I think what they were going for was that whole "fifth element" notion of human spirit being the fifth element in the world. But they really got a pretty poor power from it. From what I can tell, the writers sat around in the Ideas office in complete silence for about an hour until one of the staff said "Sod it, lets just rip off Mougli from the Jungle Book, no-one will notice; they'll all be looking at the explosions". Everyone else applauded and the man got a $20,000 bonus. And so the kid (whose name escapes me), had a slight "talking with animals" ability and that was about it. The other planeteers must have hated him. Whilst they were blowing stuff up or drowning it or making it collapse in an earthquake (by the "Earth" kid. Hmmm....racism anyone?), the stupid heart kid had to follow them around because they couldn't call captain planet without him. What a jerk. Why didn't he just give his ring to one of the others and go home to the jungle?

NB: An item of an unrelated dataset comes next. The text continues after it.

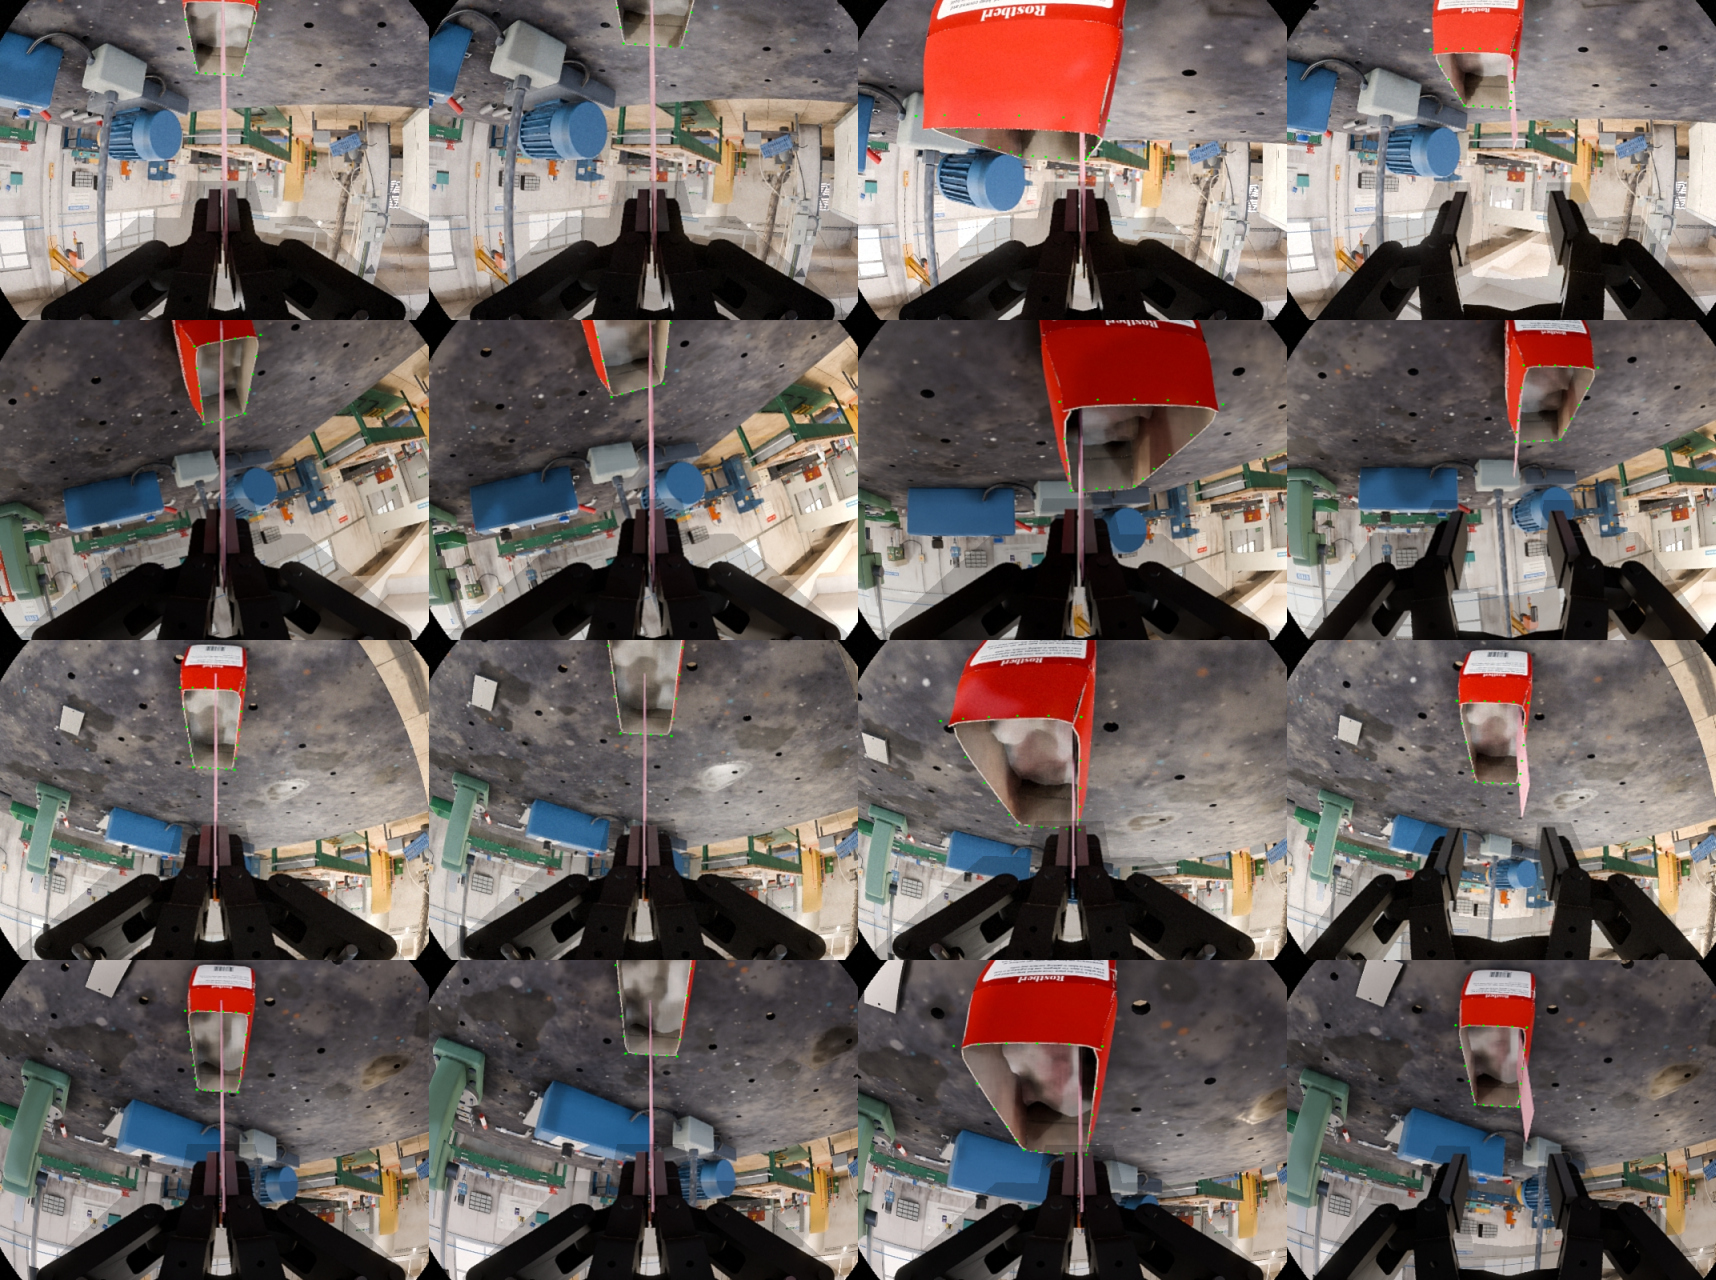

Perhaps a better power is needed, one that would complement the other ones. How about the power of finance? A big blinging $ ring that can summon millions of dollars to fall on people. Given that they were fighting evil capitalists, I reckon this would have been a pretty effective weapon. Plus given that the rest of them did sweet FA when they weren't saving the world, he could have paid for somewhere to stay and perhaps even a change of clothes (or maybe some paint-remover for Mr. Planet).

Why captain planet anyway? There was previously a Sgt. planet, but the army of the universe promoted him after the battle of Alpha Centari about 20 million years ago for bravery in the face of apocalyptic meteorites.

Maybe a ring of apathy? One shot and ZAP! You suddenly get no real satisfaction from killing sea lions and just go home.

My favourite is the ring of inevitability. One shot of this and any bad guy realises that they are the "bad guy" in a children's program, and have no hope of victory. Most likely they will have their stuff destroyed (an overlooked plot hole in many episodes where the fire kid helps blow up the evil oil refinery....hmmmm). So the bad guys just apologise and just go home.

Heart in deed...he must have turned up late in the ring giving out ceremony and been pretty damned pi**ed.